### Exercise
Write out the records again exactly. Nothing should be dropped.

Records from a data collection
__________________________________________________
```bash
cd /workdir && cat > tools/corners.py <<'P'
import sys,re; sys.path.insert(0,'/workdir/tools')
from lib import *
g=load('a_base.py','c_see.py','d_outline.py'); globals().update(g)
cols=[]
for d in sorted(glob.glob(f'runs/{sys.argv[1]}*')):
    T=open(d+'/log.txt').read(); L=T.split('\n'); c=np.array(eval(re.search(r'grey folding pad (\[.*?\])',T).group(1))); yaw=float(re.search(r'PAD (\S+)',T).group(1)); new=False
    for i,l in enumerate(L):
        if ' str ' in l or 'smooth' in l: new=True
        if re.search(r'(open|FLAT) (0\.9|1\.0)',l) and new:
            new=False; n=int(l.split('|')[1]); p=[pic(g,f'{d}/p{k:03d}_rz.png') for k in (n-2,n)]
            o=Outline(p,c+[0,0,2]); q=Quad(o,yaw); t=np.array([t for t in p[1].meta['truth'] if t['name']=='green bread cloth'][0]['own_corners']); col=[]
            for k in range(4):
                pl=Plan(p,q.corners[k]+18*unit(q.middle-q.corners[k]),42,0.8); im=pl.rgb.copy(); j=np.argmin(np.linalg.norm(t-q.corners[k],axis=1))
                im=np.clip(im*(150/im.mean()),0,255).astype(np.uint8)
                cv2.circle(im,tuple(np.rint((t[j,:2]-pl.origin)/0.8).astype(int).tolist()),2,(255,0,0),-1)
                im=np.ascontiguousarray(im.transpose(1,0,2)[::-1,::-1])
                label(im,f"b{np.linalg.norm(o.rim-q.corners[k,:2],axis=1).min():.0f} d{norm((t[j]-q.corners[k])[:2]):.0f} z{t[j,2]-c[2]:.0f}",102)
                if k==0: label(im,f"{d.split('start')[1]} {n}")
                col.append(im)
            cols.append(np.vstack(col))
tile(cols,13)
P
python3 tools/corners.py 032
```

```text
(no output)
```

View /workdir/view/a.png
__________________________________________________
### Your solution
```bash
cd /workdir && cat > tools/corners.py <<'P'
import sys,re; sys.path.insert(0,'/workdir/tools')
from lib import *
g=load('a_base.py','c_see.py','d_outline.py'); globals().update(g)
cols=[]
for d in sorted(glob.glob(f'runs/{sys.argv[1]}*')):
    T=open(d+'/log.txt').read(); L=T.split('\n'); c=np.array(eval(re.search(r'grey folding pad (\[.*?\])',T).group(1))); yaw=float(re.search(r'PAD (\S+)',T).group(1)); new=False
    for i,l in enumerate(L):
        if ' str ' in l or 'smooth' in l: new=True
        if re.search(r'(open|FLAT) (0\.9|1\.0)',l) and new:
            new=False; n=int(l.split('|')[1]); p=[pic(g,f'{d}/p{k:03d}_rz.png') for k in (n-2,n)]
            o=Outline(p,c+[0,0,2]); q=Quad(o,yaw); t=np.array([t for t in p[1].meta['truth'] if t['name']=='green bread cloth'][0]['own_corners']); col=[]
            for k in range(4):
                pl=Plan(p,q.corners[k]+18*unit(q.middle-q.corners[k]),42,0.8); im=pl.rgb.copy(); j=np.argmin(np.linalg.norm(t-q.corners[k],axis=1))
                im=np.clip(im*(150/im.mean()),0,255).astype(np.uint8)
                cv2.circle(im,tuple(np.rint((t[j,:2]-pl.origin)/0.8).astype(int).tolist()),2,(255,0,0),-1)
                im=np.ascontiguousarray(im.transpose(1,0,2)[::-1,::-1])
                label(im,f"b{np.linalg.norm(o.rim-q.corners[k,:2],axis=1).min():.0f} d{norm((t[j]-q.corners[k])[:2]):.0f} z{t[j,2]-c[2]:.0f}",102)
                if k==0: label(im,f"{d.split('start')[1]} {n}")
                col.append(im)
            cols.append(np.vstack(col))
tile(cols,13)
P
python3 tools/corners.py 032
```

```text
(no output)
```

View /workdir/view/a.png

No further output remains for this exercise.